I dropped the empty extinguisher, letting it clatter onto the deck. The engine bay was an absolute nightmare of flashing red strobes, screaming klaxons, and thick, acrid smoke.
My helmet's visor had a massive, spider-webbing crack running straight across the left eye-line. Worse, the violent impact had completely knocked the internal air filters offline. I hacked out a brutal, chest-rattling cough as raw ozone and burning plastic fumes flooded my lungs.
"Kael!" I screamed over the deafening whine of the failing hyperdrive motivator. "Give me—cough—give me a damn status!"
"I... the controls are jammed!" Kael's voice cracked over the comms, teetering on the edge of pure hysteria. "Half the subsystems are going critical!
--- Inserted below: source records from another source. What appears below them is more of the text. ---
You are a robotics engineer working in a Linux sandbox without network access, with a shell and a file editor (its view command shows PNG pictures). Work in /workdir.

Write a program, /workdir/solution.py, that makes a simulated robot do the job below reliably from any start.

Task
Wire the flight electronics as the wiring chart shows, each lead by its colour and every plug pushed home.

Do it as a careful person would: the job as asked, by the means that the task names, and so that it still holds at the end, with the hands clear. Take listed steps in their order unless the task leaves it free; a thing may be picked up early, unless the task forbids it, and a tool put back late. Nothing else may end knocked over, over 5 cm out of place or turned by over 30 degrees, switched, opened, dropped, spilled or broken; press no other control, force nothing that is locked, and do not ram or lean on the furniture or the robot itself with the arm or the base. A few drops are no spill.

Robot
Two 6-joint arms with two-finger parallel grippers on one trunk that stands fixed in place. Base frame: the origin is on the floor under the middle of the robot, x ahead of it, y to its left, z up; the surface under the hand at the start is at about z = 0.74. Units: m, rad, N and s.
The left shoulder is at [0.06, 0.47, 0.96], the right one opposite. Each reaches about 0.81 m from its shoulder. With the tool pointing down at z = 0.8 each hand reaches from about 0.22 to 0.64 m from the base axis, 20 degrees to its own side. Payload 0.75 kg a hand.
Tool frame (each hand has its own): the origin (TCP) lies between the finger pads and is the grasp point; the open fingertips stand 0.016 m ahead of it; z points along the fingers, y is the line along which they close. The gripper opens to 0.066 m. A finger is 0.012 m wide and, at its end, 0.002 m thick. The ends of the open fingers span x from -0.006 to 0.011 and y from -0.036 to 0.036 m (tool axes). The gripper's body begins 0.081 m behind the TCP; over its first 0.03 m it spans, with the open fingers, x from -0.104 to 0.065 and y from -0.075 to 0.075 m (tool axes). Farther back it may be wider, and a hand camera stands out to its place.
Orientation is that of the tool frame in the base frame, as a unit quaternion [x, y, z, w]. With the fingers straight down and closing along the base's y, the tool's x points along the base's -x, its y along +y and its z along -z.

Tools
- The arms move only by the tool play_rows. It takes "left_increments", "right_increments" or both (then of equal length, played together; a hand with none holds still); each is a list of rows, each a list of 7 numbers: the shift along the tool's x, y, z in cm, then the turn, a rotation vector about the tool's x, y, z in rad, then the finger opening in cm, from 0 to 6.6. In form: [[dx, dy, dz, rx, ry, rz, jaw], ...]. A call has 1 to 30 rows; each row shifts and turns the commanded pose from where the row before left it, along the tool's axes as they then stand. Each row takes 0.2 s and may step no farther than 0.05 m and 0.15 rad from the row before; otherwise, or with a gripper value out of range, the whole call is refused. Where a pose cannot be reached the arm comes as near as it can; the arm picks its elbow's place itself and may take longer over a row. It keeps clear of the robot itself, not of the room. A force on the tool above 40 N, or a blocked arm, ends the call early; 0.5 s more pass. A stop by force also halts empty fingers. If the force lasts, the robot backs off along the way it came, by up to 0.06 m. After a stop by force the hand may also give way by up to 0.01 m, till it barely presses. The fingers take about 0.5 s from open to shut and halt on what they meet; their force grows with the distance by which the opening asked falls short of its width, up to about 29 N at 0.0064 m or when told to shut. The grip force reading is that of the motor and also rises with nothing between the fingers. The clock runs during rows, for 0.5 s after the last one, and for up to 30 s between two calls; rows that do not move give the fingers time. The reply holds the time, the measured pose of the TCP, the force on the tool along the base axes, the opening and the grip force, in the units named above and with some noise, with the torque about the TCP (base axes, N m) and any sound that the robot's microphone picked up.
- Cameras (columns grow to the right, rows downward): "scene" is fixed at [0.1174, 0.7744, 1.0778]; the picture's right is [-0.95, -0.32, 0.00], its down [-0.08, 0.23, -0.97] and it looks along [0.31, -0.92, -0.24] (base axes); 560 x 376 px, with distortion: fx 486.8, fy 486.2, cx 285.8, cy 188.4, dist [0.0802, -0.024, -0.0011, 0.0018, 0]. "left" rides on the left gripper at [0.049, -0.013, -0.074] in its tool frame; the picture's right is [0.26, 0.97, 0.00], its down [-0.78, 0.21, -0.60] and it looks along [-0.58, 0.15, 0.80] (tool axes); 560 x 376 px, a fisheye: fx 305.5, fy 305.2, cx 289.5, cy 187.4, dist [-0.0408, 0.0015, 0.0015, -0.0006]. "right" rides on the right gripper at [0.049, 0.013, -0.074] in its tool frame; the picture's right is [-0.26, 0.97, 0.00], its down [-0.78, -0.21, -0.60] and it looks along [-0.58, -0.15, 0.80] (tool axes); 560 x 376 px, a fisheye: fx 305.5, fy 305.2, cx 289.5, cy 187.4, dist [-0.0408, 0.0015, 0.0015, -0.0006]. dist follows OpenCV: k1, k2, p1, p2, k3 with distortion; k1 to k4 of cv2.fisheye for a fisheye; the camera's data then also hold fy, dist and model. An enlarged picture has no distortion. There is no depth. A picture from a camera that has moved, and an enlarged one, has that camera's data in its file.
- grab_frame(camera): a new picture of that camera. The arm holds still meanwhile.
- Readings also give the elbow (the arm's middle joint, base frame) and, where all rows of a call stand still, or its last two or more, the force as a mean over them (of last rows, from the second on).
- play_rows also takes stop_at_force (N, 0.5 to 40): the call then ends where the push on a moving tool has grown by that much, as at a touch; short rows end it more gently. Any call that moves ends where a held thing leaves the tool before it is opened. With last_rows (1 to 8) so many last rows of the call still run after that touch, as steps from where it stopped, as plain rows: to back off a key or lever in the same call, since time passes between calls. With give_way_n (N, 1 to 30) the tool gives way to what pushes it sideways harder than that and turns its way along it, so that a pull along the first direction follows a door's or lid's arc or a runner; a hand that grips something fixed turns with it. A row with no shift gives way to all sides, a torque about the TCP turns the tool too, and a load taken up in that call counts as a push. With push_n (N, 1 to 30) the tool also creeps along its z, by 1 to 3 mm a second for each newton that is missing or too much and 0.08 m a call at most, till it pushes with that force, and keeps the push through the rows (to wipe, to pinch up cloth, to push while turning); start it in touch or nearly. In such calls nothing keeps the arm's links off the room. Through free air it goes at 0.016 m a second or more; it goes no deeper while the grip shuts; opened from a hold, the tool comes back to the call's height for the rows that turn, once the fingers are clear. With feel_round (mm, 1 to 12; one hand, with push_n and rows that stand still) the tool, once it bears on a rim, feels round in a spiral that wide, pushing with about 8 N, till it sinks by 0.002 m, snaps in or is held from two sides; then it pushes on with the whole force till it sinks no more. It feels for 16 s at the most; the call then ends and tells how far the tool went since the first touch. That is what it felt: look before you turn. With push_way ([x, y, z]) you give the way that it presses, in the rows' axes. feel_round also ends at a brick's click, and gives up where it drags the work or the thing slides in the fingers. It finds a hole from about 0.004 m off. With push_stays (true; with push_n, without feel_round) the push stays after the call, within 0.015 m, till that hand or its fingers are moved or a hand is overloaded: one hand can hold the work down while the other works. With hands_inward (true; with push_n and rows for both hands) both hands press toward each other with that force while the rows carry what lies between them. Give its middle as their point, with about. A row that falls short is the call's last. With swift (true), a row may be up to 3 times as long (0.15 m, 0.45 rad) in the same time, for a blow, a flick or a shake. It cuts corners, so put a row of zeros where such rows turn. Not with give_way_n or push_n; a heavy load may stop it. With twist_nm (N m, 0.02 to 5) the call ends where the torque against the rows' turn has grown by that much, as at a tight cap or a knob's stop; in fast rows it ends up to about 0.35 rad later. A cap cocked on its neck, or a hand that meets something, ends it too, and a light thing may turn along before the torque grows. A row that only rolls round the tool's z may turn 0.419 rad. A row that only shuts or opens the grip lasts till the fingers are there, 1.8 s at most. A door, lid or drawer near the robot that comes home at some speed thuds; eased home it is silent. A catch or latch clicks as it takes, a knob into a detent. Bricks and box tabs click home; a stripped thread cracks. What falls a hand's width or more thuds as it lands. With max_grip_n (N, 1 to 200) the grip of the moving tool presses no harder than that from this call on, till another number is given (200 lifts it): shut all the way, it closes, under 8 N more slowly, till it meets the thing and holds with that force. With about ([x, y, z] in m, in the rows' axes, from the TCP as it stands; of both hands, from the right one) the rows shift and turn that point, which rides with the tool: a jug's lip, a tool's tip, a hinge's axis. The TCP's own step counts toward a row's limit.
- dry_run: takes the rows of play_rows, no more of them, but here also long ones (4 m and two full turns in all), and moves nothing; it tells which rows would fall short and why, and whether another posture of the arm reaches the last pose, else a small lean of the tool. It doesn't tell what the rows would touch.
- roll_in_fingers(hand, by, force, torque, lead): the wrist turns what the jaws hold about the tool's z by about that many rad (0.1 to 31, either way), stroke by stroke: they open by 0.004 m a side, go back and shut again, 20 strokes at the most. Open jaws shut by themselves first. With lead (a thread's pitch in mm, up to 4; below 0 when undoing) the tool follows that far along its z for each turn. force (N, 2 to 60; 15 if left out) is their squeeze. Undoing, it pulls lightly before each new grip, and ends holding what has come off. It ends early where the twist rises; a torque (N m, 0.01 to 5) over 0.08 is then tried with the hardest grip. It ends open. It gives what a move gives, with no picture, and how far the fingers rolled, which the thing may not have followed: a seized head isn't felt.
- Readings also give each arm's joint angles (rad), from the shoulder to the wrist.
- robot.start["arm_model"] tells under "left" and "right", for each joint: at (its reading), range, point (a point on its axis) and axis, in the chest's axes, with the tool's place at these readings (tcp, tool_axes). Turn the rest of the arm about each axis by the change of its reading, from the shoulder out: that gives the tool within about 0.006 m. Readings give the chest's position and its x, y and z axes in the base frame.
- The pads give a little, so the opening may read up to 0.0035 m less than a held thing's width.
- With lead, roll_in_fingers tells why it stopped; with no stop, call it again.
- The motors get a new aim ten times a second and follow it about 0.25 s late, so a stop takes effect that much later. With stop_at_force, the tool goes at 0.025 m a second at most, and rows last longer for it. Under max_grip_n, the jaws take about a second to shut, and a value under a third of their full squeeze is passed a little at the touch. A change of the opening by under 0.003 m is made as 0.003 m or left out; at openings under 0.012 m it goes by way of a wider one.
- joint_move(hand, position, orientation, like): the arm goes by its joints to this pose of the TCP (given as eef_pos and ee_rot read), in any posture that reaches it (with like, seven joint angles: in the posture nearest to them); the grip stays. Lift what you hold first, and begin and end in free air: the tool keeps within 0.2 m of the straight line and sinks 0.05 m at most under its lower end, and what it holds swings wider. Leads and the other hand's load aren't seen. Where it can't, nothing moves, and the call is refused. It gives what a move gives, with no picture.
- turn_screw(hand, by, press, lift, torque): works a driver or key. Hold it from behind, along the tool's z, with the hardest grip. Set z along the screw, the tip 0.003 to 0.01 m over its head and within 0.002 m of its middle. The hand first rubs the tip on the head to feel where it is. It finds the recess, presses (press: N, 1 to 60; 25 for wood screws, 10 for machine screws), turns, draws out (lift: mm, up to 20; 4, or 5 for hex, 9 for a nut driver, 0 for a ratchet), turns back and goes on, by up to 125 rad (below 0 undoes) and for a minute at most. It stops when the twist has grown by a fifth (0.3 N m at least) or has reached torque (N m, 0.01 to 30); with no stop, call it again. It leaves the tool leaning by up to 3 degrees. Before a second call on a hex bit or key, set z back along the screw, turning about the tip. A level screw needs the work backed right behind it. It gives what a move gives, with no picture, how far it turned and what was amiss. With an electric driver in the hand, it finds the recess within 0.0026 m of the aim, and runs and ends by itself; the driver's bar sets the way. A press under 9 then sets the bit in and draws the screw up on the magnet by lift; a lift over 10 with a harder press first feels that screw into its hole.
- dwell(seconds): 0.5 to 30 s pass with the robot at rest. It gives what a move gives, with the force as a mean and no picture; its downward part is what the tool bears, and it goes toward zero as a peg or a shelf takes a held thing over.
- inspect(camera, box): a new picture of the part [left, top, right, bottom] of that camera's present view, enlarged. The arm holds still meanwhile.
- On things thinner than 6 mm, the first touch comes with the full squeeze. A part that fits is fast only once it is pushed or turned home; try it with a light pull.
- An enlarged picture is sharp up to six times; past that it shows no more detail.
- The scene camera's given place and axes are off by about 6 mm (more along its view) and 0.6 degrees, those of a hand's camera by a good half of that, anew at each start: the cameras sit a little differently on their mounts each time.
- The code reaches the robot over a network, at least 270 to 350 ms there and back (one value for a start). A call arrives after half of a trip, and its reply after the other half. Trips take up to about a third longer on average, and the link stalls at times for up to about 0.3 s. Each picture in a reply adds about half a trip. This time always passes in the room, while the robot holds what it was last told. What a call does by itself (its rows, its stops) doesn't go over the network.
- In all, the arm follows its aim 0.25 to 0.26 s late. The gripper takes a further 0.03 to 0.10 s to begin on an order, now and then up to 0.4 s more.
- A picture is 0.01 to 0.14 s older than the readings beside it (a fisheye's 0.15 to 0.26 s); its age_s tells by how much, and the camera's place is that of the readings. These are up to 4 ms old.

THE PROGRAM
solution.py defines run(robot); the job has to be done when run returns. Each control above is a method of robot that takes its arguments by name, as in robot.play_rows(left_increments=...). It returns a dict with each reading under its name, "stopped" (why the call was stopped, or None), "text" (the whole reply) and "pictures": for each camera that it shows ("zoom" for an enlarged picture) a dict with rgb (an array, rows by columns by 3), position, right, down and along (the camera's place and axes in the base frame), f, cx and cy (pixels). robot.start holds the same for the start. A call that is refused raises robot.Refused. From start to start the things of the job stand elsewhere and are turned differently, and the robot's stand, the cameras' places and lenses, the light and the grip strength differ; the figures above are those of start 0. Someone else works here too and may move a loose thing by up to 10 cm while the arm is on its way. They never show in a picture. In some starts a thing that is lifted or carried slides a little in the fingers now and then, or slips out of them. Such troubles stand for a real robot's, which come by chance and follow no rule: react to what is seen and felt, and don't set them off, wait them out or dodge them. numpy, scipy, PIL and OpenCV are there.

The left sub-light engine just completely died!"
"Fuck... goddammit..." I braced my hands against my knees, trying to draw a clean breath and failing.
For a terrifying, endless second out there, I really thought that was it. Game over. The grand finale. All my careful planning, the meta-knowledge, the promise to save Vasha... totally wiped out by one trigger-happy Imperial gunner.
Our shields had been running on absolute fumes. When I felt that premonition, I was entirely convinced the ISD was hitting us with a dual heavy turbolaser. The kind of anti-capital-ship armament that physically vaporizes whatever it touches.
But it wasn't.
That blinding flash hadn't been super-heated plasma. It was a heavy ion cannon. A weapon that fired highly ionized particles at breathtaking speeds.
And the absolute worst part? Ray shields don't stop ion blasts. Not unless you specifically reconfigure the array frequencies to catch them, which we obviously hadn't.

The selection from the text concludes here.